Conservation groups originally won an appeal of the 1997 Black Hills Forest Plan, when the Chief of the Forest Service was forced to concede that the approved Plan didn’t maintain viable populations of native wildlife throughout the Forest. But when the Phase 2 Amendment was completed in 2005, it ramped up logging to even higher levels and failed to provide the agreed-upon protections for forest wildlife.

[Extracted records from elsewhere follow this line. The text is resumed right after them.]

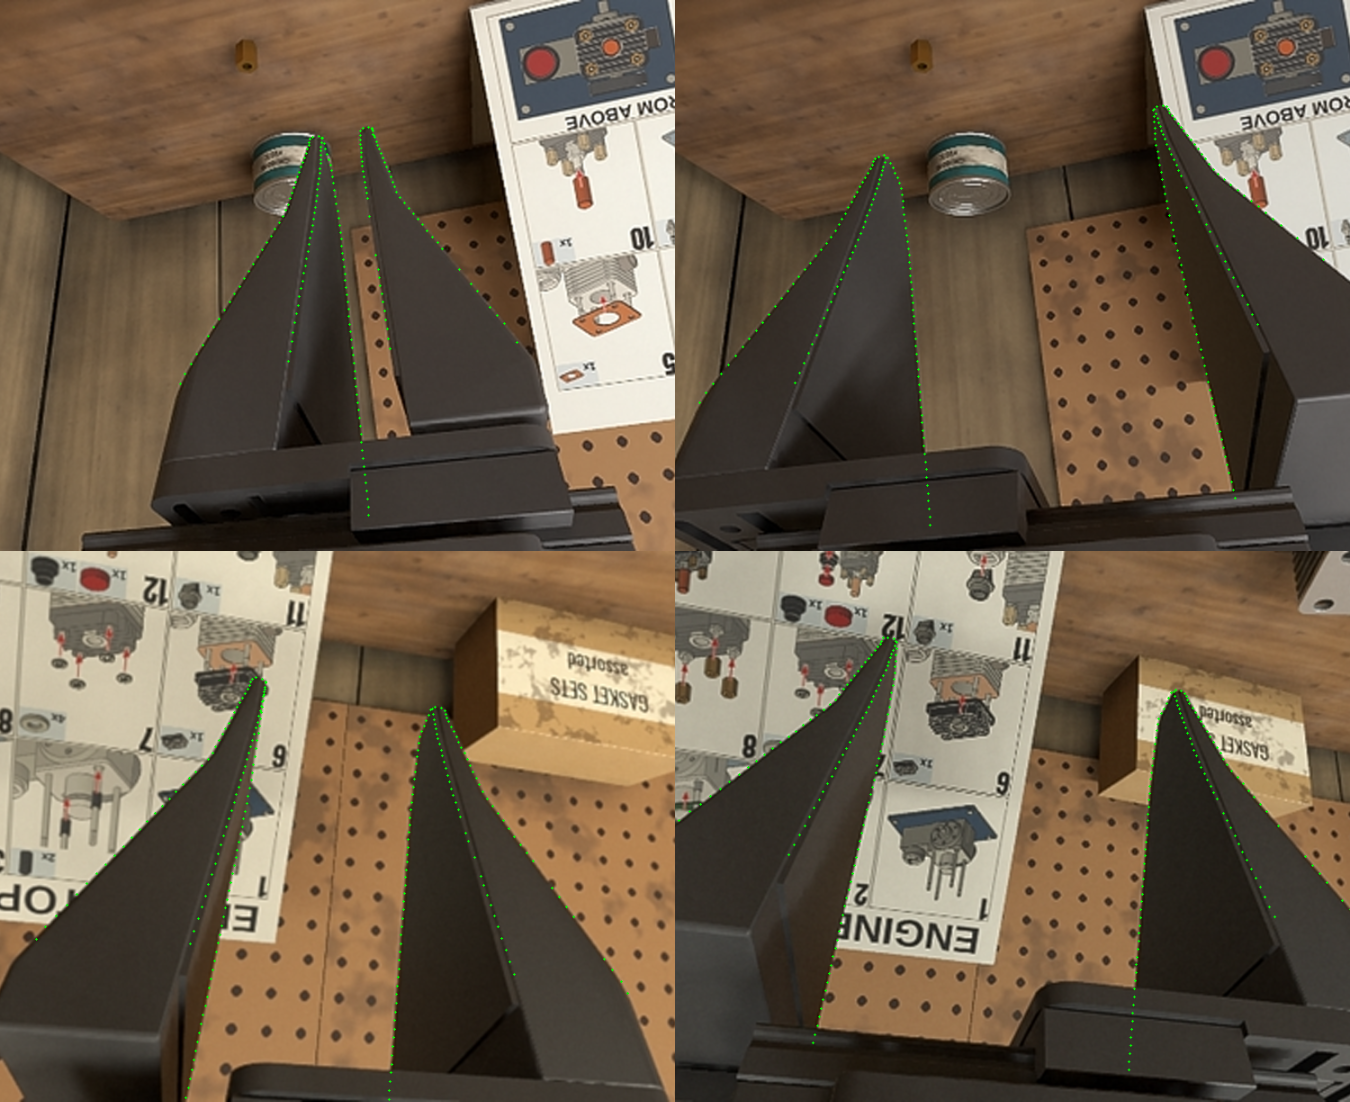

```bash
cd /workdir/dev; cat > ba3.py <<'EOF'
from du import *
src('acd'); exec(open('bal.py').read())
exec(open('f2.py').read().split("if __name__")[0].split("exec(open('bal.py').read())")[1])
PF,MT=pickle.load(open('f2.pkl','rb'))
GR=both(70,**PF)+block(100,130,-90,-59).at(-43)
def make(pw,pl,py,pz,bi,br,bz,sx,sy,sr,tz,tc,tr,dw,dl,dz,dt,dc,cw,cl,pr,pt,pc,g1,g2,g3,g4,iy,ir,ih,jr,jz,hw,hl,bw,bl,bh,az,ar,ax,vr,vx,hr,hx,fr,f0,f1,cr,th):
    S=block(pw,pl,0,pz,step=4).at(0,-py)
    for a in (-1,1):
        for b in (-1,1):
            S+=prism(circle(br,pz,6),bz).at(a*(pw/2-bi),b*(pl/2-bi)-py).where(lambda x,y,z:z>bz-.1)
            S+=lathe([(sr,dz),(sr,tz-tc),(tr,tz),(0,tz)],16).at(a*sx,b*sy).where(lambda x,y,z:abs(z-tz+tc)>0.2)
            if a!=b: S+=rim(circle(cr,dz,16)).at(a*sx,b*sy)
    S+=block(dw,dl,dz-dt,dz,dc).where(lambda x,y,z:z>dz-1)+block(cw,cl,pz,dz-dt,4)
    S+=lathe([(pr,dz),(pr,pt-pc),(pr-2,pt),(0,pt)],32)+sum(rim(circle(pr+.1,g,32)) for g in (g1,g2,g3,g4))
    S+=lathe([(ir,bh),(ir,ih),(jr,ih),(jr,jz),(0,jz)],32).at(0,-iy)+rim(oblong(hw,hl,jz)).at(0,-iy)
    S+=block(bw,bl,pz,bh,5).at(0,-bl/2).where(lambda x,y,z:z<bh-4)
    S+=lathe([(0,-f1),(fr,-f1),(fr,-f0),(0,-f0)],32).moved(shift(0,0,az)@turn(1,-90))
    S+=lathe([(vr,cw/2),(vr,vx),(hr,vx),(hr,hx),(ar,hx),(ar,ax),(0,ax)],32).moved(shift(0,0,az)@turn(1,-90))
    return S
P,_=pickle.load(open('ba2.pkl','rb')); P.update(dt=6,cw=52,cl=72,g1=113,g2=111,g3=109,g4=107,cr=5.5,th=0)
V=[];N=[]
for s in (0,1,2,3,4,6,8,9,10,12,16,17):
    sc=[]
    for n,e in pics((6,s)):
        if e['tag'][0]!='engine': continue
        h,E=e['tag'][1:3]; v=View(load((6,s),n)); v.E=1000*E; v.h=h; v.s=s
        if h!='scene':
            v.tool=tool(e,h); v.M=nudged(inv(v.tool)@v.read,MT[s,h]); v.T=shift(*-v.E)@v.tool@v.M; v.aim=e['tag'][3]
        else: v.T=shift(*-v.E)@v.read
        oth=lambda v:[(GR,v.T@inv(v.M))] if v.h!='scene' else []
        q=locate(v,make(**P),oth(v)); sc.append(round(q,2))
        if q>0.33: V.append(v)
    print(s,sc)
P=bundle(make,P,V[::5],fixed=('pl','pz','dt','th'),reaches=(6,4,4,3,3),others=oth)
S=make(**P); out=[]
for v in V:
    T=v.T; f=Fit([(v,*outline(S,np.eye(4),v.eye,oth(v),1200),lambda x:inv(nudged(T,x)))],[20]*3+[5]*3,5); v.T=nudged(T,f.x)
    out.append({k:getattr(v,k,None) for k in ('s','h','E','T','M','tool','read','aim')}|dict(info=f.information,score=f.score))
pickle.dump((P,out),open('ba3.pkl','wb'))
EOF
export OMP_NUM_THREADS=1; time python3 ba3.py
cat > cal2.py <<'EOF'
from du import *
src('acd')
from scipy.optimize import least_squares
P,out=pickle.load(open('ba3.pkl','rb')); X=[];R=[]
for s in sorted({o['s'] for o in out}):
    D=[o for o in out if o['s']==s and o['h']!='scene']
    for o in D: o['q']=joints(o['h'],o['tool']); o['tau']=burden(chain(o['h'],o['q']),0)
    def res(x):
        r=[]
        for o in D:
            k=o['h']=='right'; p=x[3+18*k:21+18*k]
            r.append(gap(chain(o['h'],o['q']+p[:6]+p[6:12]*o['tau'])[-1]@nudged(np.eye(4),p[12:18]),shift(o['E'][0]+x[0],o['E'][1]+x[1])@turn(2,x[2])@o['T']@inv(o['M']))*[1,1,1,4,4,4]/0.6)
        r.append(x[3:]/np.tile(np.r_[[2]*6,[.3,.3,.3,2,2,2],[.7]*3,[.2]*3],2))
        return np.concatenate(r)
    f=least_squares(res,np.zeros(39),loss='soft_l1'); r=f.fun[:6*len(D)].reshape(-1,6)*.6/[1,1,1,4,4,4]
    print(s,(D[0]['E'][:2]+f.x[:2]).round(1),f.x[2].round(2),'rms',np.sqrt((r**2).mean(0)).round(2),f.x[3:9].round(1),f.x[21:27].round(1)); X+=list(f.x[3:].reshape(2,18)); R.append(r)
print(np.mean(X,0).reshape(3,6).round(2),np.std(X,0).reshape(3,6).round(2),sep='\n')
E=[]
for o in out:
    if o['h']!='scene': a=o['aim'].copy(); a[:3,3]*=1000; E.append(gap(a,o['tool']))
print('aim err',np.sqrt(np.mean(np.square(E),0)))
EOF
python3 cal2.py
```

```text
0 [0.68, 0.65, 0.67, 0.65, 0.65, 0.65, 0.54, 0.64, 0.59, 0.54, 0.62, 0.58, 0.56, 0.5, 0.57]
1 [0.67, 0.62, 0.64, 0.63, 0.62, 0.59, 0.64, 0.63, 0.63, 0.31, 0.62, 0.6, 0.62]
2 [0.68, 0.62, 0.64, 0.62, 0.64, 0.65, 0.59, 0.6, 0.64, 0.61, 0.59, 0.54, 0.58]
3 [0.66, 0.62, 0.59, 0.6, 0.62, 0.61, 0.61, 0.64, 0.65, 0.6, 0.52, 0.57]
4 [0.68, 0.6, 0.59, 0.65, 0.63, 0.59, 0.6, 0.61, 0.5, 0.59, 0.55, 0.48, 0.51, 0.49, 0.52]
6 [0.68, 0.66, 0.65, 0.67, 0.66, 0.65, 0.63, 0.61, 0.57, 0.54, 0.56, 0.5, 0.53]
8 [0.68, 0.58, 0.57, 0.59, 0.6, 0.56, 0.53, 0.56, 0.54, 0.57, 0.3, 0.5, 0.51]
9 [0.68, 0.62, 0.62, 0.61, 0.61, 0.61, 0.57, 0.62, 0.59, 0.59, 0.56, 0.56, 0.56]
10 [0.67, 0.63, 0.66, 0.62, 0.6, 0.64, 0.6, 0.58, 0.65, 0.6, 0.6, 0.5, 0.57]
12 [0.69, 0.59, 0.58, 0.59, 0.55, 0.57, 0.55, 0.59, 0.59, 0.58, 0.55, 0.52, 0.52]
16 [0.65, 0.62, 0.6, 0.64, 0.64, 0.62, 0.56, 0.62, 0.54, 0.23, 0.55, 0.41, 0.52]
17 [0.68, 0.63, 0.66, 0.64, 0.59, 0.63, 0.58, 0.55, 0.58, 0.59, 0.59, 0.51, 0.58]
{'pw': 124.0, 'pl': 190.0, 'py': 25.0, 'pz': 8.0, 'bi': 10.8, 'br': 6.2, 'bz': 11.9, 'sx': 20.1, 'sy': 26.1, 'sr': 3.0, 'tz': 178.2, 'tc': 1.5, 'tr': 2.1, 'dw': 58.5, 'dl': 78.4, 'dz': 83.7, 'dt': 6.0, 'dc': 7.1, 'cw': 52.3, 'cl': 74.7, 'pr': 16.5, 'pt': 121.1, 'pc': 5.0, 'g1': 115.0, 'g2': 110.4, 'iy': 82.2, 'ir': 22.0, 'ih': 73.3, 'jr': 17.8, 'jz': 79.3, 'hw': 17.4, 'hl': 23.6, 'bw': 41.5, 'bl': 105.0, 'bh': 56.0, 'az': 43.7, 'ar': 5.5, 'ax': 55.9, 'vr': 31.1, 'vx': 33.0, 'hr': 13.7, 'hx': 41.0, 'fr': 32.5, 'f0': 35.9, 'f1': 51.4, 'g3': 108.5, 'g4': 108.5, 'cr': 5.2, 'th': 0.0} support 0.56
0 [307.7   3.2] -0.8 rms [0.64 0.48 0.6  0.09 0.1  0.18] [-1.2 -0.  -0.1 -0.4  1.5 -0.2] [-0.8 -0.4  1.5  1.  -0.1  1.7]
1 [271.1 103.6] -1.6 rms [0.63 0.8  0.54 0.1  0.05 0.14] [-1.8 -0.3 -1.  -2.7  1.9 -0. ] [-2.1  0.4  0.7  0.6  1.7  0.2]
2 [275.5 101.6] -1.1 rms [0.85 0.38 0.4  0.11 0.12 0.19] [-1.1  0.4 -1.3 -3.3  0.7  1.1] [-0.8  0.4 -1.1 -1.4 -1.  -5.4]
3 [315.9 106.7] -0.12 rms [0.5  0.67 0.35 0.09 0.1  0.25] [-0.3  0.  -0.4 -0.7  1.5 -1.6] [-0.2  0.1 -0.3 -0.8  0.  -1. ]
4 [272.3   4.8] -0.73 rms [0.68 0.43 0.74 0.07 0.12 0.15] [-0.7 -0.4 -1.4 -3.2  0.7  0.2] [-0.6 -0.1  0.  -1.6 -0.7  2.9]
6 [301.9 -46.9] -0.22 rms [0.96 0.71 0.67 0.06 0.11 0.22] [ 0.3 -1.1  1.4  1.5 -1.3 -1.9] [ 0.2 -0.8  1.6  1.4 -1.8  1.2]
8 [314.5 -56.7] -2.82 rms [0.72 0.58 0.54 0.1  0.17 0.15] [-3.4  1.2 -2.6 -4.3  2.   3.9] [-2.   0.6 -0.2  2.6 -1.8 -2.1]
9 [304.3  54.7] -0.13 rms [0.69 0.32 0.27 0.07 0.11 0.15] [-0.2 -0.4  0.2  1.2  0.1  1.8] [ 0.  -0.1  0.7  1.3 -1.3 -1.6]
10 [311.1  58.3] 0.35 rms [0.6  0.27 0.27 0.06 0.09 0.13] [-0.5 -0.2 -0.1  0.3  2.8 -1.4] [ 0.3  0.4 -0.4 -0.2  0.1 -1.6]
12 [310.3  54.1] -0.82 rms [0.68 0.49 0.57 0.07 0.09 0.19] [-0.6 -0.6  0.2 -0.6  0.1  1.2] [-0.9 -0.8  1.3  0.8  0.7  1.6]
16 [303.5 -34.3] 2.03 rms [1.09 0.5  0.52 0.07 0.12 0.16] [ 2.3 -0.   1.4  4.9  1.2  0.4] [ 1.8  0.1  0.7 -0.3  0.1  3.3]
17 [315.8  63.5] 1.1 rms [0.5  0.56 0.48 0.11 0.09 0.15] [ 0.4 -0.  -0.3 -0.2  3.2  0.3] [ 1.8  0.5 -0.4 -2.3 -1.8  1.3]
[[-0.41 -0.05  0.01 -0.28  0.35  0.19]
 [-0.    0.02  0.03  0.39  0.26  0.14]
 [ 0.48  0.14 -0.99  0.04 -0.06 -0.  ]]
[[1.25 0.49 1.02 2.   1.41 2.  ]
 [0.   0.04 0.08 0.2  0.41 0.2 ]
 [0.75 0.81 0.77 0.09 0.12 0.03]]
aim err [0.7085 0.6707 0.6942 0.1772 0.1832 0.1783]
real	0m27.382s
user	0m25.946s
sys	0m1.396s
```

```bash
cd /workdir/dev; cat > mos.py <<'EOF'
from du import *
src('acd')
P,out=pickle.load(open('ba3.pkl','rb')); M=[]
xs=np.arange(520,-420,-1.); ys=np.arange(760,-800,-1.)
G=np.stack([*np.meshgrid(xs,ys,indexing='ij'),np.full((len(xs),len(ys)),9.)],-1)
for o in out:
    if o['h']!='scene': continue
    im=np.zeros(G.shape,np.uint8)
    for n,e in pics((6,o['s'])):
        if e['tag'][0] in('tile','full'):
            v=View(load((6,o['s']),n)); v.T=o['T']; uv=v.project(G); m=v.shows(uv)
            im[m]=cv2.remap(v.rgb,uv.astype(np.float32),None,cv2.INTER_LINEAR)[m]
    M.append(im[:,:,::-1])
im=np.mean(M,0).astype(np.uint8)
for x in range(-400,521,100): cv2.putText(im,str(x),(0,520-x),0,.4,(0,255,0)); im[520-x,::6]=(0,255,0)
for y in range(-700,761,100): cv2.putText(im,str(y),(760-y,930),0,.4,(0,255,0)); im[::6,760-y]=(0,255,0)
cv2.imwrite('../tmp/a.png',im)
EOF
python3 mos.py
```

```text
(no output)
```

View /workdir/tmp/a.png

“The Black Hills national Forest is aggressively managed for timber and livestock output,” said Nancy Hilding of the Prairie Hills Audubon Society. “This results in loss of habitats and species not served by such lopsided management. The Chief of the Forest Service told the Black Hills National Forest to fix inadequate protections in the Black Hills for some ‘at risk’ species and habitats through plan amendments. The Phase 2 Amendment was hijacked by the Black Hills National Forest and used substantially to serve other goals of forest management. We seek to achieve parity and equity for aspects of biodiversity that are lost in the shuffle”
The Black Hills is one of the nation’s most heavily-logged National Forests. The lawsuit also challenges the Forest Service’s failure to prevent overgrazing from degrading plant and animal species habitat on Black Hills National Forest lands.
“If the federal government came into your home and gave a big corporation permission to destroy it, you wouldn’t be very happy,” said Dick Artley, a retired Forest Service employee. “The Black Hills National Forest is home to wildlife unable to speak to defend their homes. But the Forest Supervisor in the Black Hills chooses to serve the resource extraction corporations, not the public.”
“The Black Hills are a unique island of forest ecosystems in the midst of the High Plains, with a combination of unique species and plant communities from the Rocky Mountains, boreal forests of the Far North, and eastern deciduous woodlands,” added Persell. “This rare and rich combination of plants and wildlife is found nowhere else on Earth, and is a national treasure that deserves our most careful stewardship.”
In addition to challenging the legality of the Black Hills Forest Plan amendment, the lawsuit calls for a halt to certain timber sales and grazing projects. Biodiversity Conservation Alliance, Prairie Hills Audubon Society, Western Watersheds Project, and Native Ecosystems Council are the groups bringing the lawsuit.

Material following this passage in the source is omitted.